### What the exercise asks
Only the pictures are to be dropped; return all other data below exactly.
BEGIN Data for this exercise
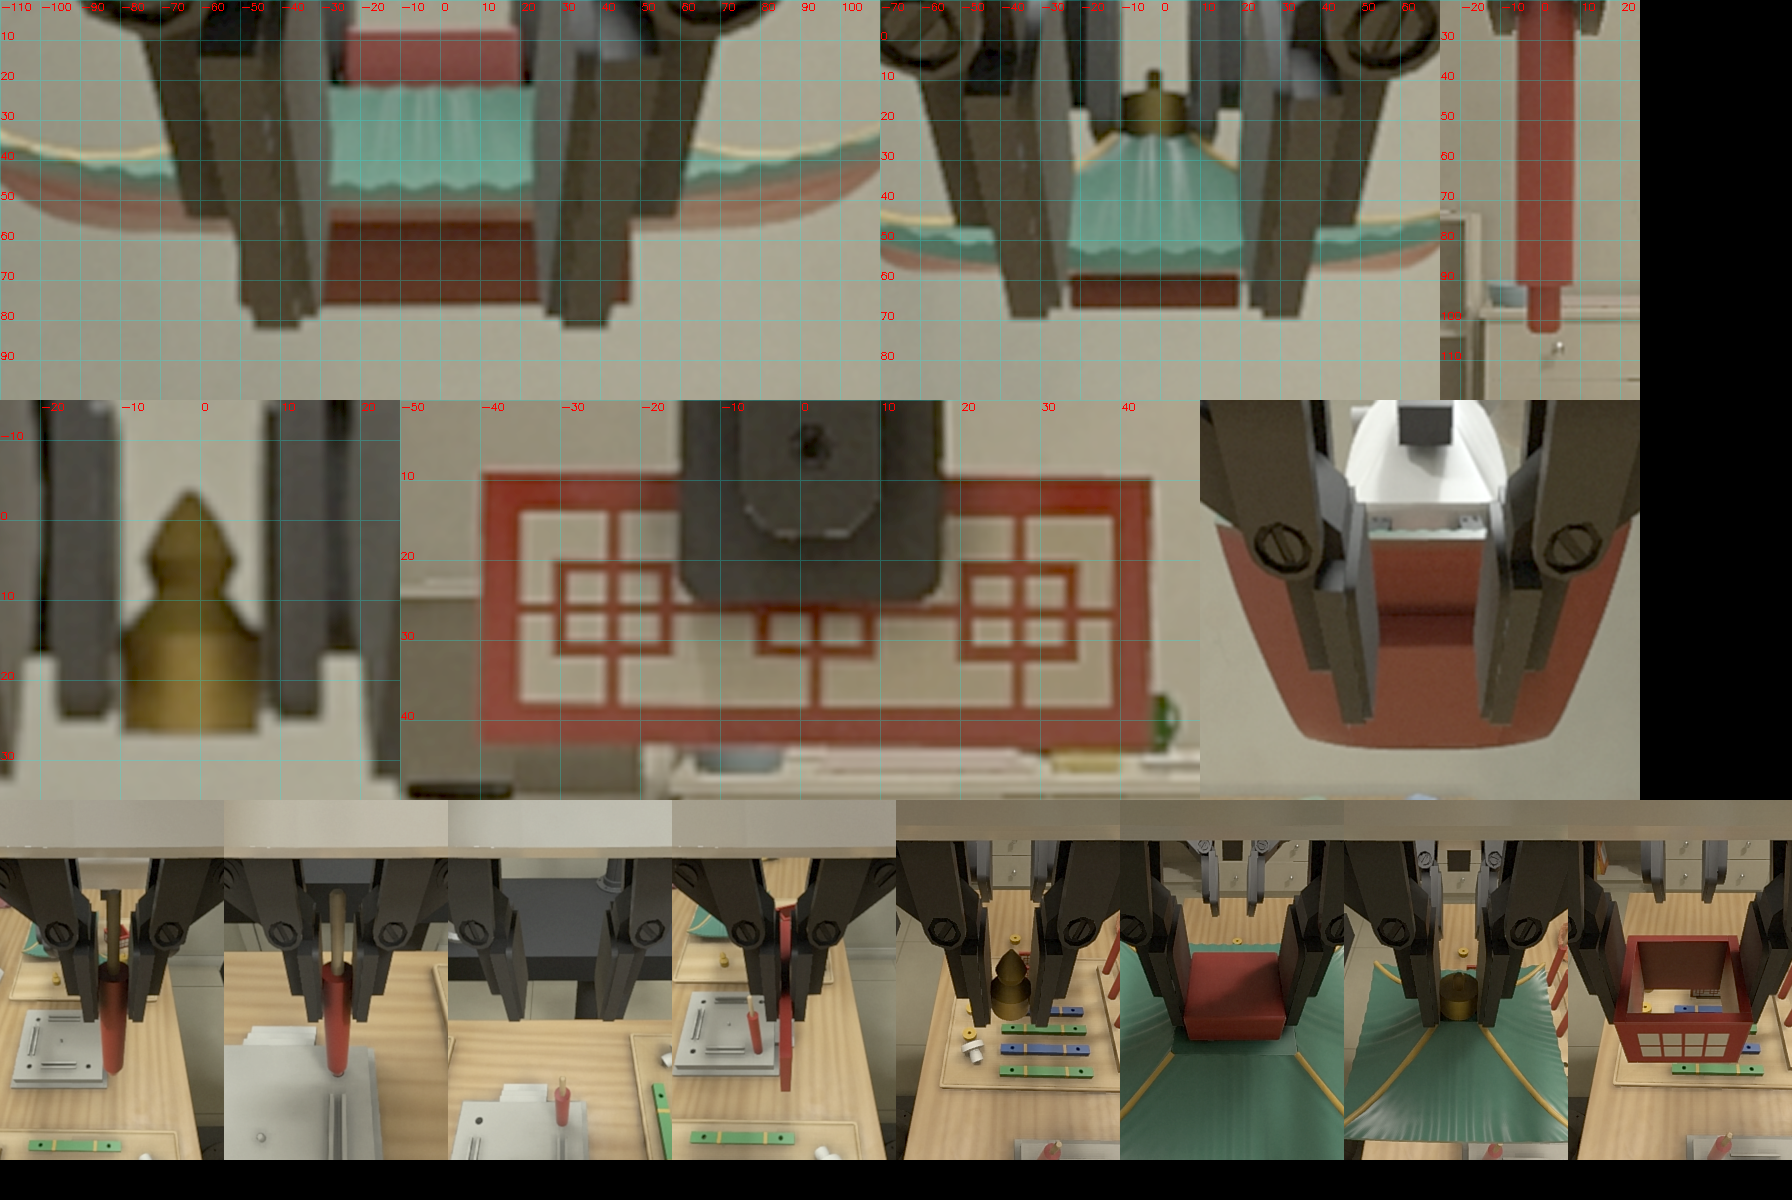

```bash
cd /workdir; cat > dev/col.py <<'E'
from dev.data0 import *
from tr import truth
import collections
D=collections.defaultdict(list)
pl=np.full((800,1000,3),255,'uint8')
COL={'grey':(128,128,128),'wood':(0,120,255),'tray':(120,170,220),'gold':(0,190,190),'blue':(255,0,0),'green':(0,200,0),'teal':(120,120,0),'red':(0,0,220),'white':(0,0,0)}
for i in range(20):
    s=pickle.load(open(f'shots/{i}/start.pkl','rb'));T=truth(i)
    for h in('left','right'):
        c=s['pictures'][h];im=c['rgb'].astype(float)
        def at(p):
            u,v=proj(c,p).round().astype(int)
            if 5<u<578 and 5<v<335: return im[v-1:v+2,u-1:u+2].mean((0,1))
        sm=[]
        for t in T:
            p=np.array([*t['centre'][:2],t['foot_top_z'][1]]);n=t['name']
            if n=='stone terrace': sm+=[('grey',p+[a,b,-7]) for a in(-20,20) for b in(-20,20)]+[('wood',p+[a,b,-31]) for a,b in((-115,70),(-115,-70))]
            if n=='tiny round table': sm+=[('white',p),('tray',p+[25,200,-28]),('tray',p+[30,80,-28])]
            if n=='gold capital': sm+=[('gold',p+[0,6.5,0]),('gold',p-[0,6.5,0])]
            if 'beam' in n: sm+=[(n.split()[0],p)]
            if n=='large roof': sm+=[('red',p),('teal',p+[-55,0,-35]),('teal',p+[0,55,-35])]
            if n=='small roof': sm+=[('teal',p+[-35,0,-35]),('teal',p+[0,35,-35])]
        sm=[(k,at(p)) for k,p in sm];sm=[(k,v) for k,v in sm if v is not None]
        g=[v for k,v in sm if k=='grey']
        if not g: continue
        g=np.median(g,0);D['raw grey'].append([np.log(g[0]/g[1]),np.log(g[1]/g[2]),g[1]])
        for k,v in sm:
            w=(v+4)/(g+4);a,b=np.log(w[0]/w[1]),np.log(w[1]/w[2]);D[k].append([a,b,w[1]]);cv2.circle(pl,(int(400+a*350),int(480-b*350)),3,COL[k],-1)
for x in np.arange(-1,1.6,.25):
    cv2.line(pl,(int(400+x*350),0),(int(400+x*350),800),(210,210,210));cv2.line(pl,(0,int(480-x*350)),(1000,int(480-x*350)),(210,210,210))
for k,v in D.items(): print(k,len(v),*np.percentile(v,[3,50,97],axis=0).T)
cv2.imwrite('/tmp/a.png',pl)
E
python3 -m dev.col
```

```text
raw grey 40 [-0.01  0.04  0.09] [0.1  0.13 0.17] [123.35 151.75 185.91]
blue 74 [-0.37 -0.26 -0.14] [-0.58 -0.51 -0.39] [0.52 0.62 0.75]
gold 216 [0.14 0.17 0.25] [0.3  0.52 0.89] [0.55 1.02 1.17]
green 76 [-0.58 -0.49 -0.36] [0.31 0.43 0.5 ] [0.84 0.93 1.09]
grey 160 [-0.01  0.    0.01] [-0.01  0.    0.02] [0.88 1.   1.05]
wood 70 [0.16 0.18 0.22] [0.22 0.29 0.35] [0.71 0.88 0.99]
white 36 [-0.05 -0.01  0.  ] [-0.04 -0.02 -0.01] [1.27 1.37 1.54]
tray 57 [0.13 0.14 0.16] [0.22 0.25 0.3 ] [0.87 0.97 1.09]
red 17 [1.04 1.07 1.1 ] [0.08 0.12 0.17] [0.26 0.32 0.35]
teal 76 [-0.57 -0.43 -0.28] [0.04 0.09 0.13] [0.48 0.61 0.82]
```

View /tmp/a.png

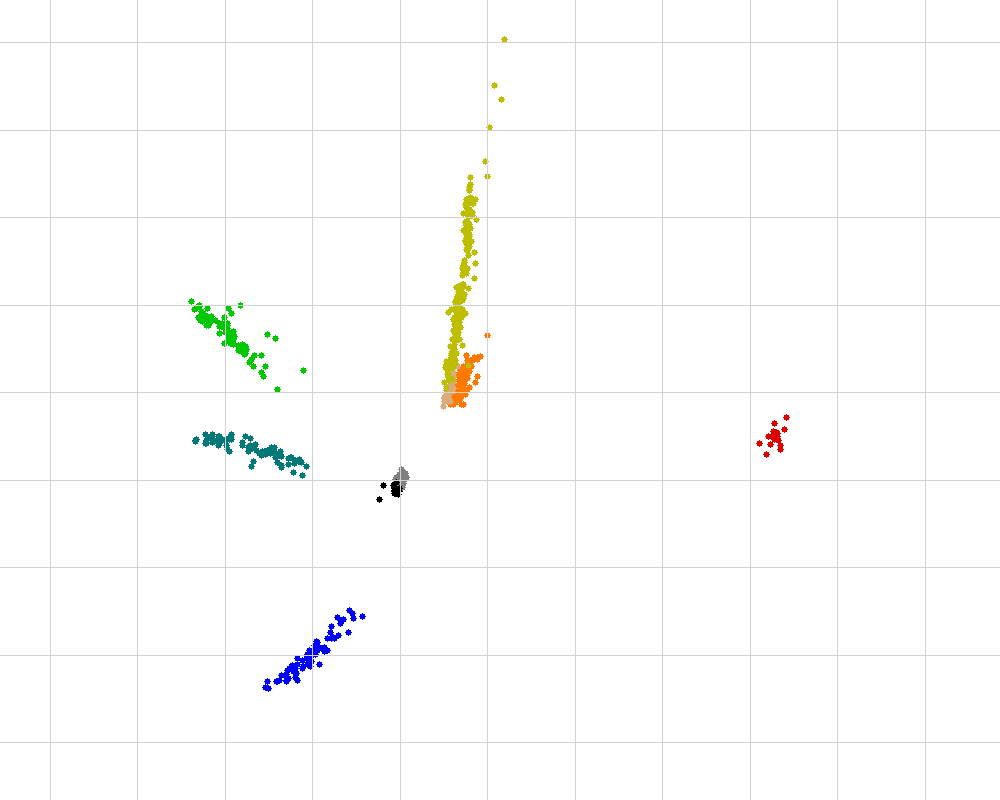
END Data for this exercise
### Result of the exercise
```bash
cd /workdir; cat > dev/col.py <<'E'
from dev.data0 import *
from tr import truth
import collections
D=collections.defaultdict(list)
pl=np.full((800,1000,3),255,'uint8')
COL={'grey':(128,128,128),'wood':(0,120,255),'tray':(120,170,220),'gold':(0,190,190),'blue':(255,0,0),'green':(0,200,0),'teal':(120,120,0),'red':(0,0,220),'white':(0,0,0)}
for i in range(20):
    s=pickle.load(open(f'shots/{i}/start.pkl','rb'));T=truth(i)
    for h in('left','right'):
        c=s['pictures'][h];im=c['rgb'].astype(float)
        def at(p):
            u,v=proj(c,p).round().astype(int)
            if 5<u<578 and 5<v<335: return im[v-1:v+2,u-1:u+2].mean((0,1))
        sm=[]
        for t in T:
            p=np.array([*t['centre'][:2],t['foot_top_z'][1]]);n=t['name']
            if n=='stone terrace': sm+=[('grey',p+[a,b,-7]) for a in(-20,20) for b in(-20,20)]+[('wood',p+[a,b,-31]) for a,b in((-115,70),(-115,-70))]
            if n=='tiny round table': sm+=[('white',p),('tray',p+[25,200,-28]),('tray',p+[30,80,-28])]
            if n=='gold capital': sm+=[('gold',p+[0,6.5,0]),('gold',p-[0,6.5,0])]
            if 'beam' in n: sm+=[(n.split()[0],p)]
            if n=='large roof': sm+=[('red',p),('teal',p+[-55,0,-35]),('teal',p+[0,55,-35])]
            if n=='small roof': sm+=[('teal',p+[-35,0,-35]),('teal',p+[0,35,-35])]
        sm=[(k,at(p)) for k,p in sm];sm=[(k,v) for k,v in sm if v is not None]
        g=[v for k,v in sm if k=='grey']
        if not g: continue
        g=np.median(g,0);D['raw grey'].append([np.log(g[0]/g[1]),np.log(g[1]/g[2]),g[1]])
        for k,v in sm:
            w=(v+4)/(g+4);a,b=np.log(w[0]/w[1]),np.log(w[1]/w[2]);D[k].append([a,b,w[1]]);cv2.circle(pl,(int(400+a*350),int(480-b*350)),3,COL[k],-1)
for x in np.arange(-1,1.6,.25):
    cv2.line(pl,(int(400+x*350),0),(int(400+x*350),800),(210,210,210));cv2.line(pl,(0,int(480-x*350)),(1000,int(480-x*350)),(210,210,210))
for k,v in D.items(): print(k,len(v),*np.percentile(v,[3,50,97],axis=0).T)
cv2.imwrite('/tmp/a.png',pl)
E
python3 -m dev.col
```

```text
raw grey 40 [-0.01  0.04  0.09] [0.1  0.13 0.17] [123.35 151.75 185.91]
blue 74 [-0.37 -0.26 -0.14] [-0.58 -0.51 -0.39] [0.52 0.62 0.75]
gold 216 [0.14 0.17 0.25] [0.3  0.52 0.89] [0.55 1.02 1.17]
green 76 [-0.58 -0.49 -0.36] [0.31 0.43 0.5 ] [0.84 0.93 1.09]
grey 160 [-0.01  0.    0.01] [-0.01  0.    0.02] [0.88 1.   1.05]
wood 70 [0.16 0.18 0.22] [0.22 0.29 0.35] [0.71 0.88 0.99]
white 36 [-0.05 -0.01  0.  ] [-0.04 -0.02 -0.01] [1.27 1.37 1.54]
tray 57 [0.13 0.14 0.16] [0.22 0.25 0.3 ] [0.87 0.97 1.09]
red 17 [1.04 1.07 1.1 ] [0.08 0.12 0.17] [0.26 0.32 0.35]
teal 76 [-0.57 -0.43 -0.28] [0.04 0.09 0.13] [0.48 0.61 0.82]
```

View /tmp/a.png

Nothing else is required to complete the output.